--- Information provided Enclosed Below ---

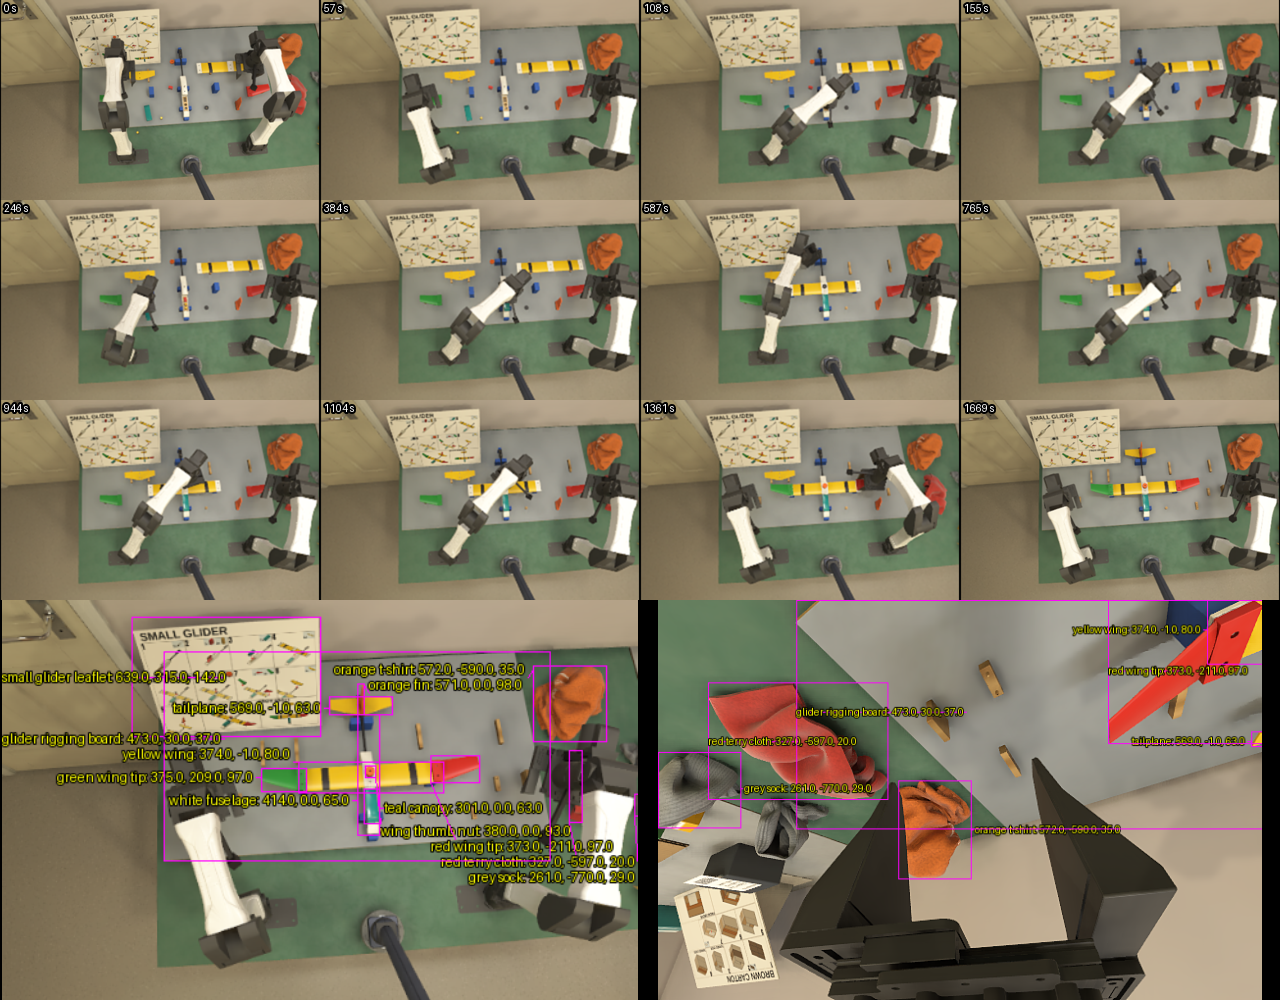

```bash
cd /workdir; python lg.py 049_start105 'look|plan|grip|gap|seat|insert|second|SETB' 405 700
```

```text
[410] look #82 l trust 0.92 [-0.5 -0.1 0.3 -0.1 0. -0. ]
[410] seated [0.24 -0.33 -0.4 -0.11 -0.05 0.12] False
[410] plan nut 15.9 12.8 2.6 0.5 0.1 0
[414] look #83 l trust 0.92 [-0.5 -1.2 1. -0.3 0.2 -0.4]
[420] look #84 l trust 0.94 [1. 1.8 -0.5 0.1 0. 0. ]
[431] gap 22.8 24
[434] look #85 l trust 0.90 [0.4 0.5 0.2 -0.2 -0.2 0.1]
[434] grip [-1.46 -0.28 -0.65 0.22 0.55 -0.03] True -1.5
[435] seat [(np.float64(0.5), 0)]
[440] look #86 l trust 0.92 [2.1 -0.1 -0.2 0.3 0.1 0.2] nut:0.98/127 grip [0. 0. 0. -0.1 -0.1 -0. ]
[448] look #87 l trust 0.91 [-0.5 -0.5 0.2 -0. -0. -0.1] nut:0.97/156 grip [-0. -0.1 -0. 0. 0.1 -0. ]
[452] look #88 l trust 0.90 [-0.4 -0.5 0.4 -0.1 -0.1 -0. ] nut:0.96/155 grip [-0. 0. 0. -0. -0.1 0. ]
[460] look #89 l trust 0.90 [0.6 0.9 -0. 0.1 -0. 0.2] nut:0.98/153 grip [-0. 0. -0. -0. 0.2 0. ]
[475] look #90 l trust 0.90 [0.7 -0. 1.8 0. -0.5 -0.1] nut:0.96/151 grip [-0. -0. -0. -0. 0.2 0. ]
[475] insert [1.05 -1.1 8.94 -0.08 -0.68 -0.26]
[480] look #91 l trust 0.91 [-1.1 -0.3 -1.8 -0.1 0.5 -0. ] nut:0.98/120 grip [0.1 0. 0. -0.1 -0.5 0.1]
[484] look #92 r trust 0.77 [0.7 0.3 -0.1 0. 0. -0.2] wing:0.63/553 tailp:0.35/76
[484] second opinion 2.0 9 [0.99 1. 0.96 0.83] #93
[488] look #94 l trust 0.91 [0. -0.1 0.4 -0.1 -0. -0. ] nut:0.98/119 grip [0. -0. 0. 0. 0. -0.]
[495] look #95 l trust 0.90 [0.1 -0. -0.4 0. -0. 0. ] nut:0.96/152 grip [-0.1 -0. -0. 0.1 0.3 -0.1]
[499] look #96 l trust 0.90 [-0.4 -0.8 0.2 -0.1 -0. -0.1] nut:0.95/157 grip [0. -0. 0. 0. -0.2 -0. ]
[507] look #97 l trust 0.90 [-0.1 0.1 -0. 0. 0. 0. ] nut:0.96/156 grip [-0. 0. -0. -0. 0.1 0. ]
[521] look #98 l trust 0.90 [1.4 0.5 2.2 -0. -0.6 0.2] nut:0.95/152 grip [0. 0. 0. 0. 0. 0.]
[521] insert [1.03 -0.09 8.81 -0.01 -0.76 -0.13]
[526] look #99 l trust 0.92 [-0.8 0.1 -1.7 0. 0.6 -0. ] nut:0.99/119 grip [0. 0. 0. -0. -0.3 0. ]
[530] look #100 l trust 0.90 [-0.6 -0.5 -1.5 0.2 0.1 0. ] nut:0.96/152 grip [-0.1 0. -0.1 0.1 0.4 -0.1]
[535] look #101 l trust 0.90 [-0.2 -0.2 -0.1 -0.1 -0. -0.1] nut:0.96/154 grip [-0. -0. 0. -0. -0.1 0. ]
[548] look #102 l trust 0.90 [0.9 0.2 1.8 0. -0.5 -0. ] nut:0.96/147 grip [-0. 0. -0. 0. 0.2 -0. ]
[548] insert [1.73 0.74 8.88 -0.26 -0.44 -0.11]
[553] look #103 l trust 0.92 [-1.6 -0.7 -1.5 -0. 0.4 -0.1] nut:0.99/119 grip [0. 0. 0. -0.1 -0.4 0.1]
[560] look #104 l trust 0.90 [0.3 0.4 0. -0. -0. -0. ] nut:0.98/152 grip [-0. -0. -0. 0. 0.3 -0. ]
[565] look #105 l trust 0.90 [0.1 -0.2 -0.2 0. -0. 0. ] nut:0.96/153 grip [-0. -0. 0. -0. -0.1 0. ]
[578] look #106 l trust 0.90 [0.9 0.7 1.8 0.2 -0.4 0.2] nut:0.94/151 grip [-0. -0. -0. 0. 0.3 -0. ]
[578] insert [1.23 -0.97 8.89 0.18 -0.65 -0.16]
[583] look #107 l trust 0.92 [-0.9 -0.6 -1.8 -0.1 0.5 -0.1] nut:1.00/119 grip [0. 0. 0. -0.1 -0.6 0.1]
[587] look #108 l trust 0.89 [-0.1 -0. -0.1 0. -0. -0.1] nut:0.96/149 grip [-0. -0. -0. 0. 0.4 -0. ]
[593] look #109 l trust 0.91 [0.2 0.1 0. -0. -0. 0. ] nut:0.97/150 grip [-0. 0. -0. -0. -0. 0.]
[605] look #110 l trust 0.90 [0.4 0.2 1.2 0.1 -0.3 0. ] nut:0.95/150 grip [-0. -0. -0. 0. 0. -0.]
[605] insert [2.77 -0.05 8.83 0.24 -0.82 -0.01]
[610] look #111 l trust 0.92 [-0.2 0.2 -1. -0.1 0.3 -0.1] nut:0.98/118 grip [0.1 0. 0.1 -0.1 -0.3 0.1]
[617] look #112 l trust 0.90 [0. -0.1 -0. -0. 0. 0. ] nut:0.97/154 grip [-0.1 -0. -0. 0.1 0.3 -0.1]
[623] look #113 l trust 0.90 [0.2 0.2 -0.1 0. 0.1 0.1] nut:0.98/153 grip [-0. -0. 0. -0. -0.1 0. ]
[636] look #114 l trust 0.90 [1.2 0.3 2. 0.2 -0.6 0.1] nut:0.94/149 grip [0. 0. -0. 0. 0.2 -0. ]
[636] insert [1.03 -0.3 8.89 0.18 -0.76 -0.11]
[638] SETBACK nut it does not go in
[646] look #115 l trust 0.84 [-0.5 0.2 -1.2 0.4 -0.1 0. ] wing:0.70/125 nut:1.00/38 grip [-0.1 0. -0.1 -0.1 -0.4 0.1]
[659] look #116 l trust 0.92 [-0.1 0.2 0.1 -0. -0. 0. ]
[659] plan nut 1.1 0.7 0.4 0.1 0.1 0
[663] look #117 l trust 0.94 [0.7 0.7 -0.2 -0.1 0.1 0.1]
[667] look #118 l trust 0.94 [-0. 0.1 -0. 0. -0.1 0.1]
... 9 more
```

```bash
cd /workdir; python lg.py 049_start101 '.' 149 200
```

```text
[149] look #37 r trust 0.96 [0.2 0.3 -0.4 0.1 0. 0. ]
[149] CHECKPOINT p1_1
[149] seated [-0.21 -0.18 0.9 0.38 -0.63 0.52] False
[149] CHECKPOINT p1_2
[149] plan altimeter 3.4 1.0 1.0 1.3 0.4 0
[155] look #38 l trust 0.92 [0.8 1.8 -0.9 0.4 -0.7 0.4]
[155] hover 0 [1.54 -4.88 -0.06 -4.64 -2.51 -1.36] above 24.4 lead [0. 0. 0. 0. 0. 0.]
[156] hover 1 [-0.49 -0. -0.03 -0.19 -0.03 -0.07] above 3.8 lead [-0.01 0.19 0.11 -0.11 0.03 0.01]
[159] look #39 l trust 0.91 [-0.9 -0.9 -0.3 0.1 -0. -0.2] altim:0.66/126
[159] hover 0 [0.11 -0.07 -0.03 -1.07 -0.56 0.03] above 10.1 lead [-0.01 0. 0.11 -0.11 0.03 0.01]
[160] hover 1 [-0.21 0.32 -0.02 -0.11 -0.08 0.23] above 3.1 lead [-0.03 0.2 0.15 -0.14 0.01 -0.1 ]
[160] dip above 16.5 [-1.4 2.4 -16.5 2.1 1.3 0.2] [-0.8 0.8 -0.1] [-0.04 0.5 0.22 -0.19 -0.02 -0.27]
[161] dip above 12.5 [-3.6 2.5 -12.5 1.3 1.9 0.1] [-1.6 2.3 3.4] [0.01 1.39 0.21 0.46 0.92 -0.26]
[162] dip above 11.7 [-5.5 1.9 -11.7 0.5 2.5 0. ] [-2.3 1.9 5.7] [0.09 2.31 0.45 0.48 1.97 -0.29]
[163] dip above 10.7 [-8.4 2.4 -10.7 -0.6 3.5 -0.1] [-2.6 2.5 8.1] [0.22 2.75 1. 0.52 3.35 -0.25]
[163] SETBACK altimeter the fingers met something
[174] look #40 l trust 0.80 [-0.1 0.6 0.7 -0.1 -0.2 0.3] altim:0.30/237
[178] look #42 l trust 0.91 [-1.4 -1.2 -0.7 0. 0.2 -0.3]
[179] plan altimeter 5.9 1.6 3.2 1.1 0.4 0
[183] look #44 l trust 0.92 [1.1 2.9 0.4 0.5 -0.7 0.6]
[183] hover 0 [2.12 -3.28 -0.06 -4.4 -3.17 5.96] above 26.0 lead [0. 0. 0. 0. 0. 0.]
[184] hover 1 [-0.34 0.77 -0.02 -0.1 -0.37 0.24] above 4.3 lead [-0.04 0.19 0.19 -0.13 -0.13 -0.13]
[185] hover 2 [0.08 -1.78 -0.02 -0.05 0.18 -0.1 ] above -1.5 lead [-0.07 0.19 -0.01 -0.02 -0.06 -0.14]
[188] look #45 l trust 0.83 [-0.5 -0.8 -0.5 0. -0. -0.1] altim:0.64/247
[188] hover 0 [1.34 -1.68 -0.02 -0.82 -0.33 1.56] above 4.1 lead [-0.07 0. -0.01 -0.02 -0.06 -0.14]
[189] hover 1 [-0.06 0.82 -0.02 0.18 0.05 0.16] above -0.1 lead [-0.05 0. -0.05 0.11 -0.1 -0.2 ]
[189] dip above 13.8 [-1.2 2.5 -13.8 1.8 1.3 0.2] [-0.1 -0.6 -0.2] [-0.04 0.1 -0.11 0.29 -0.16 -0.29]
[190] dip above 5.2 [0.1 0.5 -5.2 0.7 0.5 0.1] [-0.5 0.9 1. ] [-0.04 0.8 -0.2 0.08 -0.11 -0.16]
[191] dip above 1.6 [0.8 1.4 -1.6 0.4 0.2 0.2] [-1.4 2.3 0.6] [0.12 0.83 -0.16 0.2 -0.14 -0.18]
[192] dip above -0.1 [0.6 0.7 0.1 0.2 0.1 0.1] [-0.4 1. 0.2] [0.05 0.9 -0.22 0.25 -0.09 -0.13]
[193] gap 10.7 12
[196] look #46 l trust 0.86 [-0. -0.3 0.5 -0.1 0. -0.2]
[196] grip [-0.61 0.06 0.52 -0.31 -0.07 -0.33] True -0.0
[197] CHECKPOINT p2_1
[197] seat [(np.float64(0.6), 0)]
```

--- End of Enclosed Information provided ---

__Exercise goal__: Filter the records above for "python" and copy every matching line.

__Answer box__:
cd /workdir; python lg.py 049_start105 'look|plan|grip|gap|seat|insert|second|SETB' 405 700
cd /workdir; python lg.py 049_start101 '.' 149 200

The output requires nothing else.